Tuesday, December 28, 2010


I've just enjoyed my second metro-crippling blizzard of this young winter of 2010-11. This one, billed as the blizzard of the decade, has just left cocksure Boston speechless.

It's been an opportunity for me to try on, once more, the baggy coat of acceptance, a garment whose fit depends on not its own but the wearer's measure.

I'd spent Christmas with my daughter and her family at the home of her in-laws in Maine. My flight home from Boston was scheduled to leave Monday afternoon. When I heard the storm was plowing its way up the coast, I decided to drive down Sunday and beat the monster.

I chose not to fear nor curse the uncertainty, but to look deeply into it, marveling at the darkness of so much white.

The strategy didn't work. By the time I hit Portland, I was right in the face of the blizzard. Crawling down I-95, I felt as much as steered my way through the whiteout, nudged by gusting crosswinds. The ghostly tail lights of the semi in front of me became my guide and my meditation. I chose not to fear nor curse the uncertainty, but to look deeply into it, marveling at the darkness of so much white.

Monday morning, safe at my daughter's home in Boston, my reverie lapsed into frustration when Delta told me they wouldn't rebook that afternoon's canceled flights until Thursday or Friday, even though I knew thousands of people would be taking off from Logan Tuesday. The bile of indignation welled in my throat when the agent implied that, by not being willing to consider an alternate airport for departure—like Philadelphia—I was being inflexible. I was getting angry and I didn't like it.

I swallowed hard, trying to unclench my right to be in control. I told the woman I realized this wasn't her fault and hung up. I considered whether this was any more a personal affront than the blizzard itself had been. I realized the situation simply was what it was, that, in fact, it was no more or less than exactly what it was meant to be. I made up my mind I would enjoy it.

I realized the situation was no more or less than exactly what it was meant to be.

With this conversion from combatant to observer, I found my fate curiously changed. My very next try—this time unencumbered by expectation—rewarded me with a new flight where none had been available just minutes before, a flight not on Thursday or Friday, but Wednesday.

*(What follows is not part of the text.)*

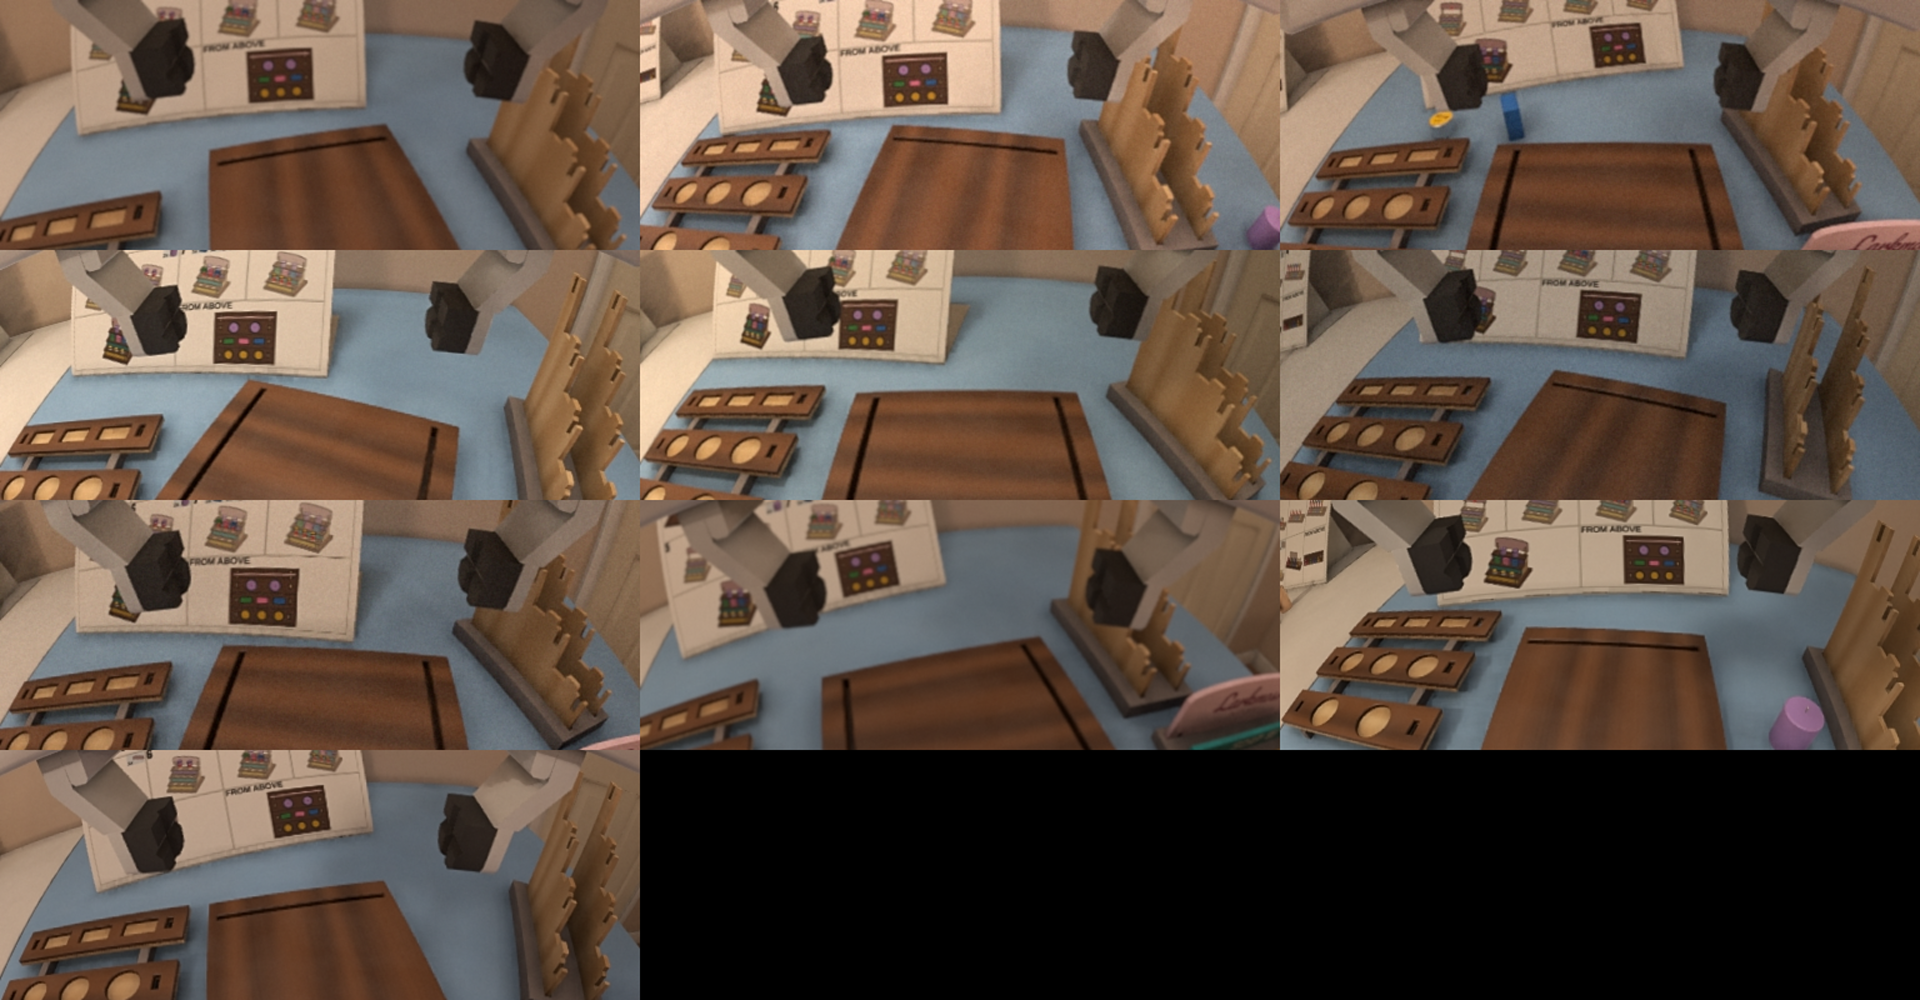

What I could easily have seen as an ordeal, I've embraced as a bonus, an unexpected two-day extension of my Christmas vacation. I've marveled at the beauty of all this snow. Though my daughter's still in Maine, I've enjoyed spending time in her lovely home. I've bonded with Cleo, her cat. I've read, watched a good movie and slept late. I've walked her daily route into town and enjoyed a leisurely latte at her favorite coffee shop, sitting next to the display of her handcrafts on the wall. And I've discovered that an extended texting conversation with her, despite— or perhaps because of—the sparing choices of words and abbreviations, can be warm and witty.

And I've written this. This too is a wonderful gift, a gift that derives from nothing more than the way things fall and swirl, like so many exquisite snowflakes, in this matrix where intention, acceptance and possibility intersect.